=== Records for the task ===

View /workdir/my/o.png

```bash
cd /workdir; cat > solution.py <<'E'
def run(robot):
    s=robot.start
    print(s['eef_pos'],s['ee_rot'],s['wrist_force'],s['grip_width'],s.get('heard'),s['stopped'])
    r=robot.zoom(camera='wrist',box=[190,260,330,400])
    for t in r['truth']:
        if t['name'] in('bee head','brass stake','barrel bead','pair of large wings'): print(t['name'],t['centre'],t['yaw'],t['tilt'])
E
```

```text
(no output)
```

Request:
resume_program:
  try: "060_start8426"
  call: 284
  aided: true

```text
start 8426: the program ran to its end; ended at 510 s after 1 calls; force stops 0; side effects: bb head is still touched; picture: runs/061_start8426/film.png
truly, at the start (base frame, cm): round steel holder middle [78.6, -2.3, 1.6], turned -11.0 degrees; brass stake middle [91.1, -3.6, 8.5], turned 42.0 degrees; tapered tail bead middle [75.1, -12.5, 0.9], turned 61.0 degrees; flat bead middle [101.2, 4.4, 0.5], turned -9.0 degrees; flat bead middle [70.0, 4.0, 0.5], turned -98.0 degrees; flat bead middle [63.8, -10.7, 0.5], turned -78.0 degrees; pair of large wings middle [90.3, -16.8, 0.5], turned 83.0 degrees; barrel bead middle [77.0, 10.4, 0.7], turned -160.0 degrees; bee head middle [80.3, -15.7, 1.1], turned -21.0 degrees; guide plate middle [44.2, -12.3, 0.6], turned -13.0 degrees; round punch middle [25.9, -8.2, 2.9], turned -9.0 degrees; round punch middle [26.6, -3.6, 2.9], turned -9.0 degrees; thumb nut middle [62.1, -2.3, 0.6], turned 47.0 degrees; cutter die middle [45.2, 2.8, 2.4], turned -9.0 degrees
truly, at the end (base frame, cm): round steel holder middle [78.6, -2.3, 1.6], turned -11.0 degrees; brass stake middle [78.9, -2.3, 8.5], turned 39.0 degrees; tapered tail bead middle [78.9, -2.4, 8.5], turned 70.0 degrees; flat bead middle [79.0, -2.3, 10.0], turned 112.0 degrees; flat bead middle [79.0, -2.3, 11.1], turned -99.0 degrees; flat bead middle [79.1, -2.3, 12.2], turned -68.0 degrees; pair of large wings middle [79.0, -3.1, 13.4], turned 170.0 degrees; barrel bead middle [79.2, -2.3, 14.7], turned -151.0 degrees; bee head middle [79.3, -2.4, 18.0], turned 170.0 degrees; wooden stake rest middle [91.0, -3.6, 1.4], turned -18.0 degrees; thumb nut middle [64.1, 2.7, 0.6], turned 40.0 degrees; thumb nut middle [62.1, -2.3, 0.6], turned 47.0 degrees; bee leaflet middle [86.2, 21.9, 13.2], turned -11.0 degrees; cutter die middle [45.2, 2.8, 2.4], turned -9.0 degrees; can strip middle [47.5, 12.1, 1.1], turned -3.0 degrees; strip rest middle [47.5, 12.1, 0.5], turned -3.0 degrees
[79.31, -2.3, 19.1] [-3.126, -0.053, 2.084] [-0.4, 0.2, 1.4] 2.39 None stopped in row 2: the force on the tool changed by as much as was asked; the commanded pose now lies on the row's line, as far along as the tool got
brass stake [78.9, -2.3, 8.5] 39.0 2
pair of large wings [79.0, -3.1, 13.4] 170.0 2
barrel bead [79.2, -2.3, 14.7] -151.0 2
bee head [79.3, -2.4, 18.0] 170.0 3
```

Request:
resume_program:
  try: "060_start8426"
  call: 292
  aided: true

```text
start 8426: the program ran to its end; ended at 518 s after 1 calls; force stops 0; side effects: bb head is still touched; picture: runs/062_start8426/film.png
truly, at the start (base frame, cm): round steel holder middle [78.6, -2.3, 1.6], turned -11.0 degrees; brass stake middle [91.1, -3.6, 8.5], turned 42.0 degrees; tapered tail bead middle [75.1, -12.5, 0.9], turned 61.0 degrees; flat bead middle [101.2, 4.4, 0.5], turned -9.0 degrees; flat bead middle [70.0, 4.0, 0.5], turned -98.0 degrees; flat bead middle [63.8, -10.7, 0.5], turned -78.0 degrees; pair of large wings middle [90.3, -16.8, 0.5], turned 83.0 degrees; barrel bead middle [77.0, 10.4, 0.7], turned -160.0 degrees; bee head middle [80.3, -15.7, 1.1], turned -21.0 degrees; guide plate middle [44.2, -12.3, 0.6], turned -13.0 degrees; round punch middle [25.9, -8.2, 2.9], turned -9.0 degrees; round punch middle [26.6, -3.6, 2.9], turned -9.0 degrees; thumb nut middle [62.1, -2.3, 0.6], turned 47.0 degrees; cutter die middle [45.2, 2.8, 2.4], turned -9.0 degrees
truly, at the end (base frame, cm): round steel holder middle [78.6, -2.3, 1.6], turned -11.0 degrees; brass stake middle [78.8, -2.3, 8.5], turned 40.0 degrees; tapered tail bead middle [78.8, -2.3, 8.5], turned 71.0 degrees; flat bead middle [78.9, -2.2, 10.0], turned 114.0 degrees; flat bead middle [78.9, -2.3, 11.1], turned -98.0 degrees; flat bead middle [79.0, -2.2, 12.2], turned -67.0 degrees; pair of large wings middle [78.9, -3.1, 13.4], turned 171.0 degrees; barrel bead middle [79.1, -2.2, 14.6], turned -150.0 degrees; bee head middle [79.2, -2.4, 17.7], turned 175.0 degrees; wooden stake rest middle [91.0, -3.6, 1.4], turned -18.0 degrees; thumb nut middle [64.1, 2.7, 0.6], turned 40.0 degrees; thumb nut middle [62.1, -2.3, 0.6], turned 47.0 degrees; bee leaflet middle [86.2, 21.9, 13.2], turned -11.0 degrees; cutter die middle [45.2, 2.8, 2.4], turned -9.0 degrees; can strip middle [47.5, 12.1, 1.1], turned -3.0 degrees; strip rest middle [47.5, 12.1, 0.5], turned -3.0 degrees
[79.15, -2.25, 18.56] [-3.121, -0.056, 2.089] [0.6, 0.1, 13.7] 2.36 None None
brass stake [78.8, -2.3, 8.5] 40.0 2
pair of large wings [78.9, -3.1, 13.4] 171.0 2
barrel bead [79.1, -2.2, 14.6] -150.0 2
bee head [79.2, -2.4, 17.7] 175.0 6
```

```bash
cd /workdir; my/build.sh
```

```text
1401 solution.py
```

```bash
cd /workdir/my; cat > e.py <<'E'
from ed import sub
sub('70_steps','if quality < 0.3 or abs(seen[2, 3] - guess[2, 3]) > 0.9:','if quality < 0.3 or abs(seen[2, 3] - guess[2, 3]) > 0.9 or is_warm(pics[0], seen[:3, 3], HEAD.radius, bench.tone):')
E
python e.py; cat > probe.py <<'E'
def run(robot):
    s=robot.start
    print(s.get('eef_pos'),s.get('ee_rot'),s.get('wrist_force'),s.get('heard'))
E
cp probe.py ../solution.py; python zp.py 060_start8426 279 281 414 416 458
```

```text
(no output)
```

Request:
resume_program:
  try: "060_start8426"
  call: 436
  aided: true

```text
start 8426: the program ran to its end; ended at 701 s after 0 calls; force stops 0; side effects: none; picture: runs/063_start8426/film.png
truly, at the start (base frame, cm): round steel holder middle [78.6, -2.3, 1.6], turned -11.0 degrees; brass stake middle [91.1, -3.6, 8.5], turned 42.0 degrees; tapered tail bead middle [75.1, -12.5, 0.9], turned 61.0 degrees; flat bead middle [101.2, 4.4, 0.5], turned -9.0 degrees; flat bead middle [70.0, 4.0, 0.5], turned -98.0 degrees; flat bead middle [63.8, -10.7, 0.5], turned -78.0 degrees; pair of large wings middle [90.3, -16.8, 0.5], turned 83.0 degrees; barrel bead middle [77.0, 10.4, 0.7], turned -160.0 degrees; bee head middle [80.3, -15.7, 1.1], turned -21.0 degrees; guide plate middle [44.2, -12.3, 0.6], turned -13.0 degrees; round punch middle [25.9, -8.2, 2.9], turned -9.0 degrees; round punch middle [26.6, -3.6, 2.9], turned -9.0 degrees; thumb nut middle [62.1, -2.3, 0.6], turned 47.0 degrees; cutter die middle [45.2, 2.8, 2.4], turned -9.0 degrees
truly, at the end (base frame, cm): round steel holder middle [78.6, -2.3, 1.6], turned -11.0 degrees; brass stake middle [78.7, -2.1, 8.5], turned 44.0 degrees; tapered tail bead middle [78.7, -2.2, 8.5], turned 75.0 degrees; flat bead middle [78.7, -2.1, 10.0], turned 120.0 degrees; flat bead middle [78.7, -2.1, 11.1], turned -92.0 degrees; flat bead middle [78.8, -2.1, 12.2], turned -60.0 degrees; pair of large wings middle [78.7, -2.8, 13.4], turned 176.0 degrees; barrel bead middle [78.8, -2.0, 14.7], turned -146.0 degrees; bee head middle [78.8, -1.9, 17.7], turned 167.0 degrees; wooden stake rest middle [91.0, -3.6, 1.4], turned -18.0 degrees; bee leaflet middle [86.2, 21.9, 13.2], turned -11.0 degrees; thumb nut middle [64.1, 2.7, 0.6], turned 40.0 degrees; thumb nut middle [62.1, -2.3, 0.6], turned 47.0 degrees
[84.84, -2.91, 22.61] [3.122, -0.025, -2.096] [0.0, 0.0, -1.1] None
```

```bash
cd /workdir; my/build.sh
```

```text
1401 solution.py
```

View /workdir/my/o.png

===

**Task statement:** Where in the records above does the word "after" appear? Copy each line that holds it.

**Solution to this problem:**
start 8426: the program ran to its end; ended at 510 s after 1 calls; force stops 0; side effects: bb head is still touched; picture: runs/061_start8426/film.png
start 8426: the program ran to its end; ended at 518 s after 1 calls; force stops 0; side effects: bb head is still touched; picture: runs/062_start8426/film.png
start 8426: the program ran to its end; ended at 701 s after 0 calls; force stops 0; side effects: none; picture: runs/063_start8426/film.png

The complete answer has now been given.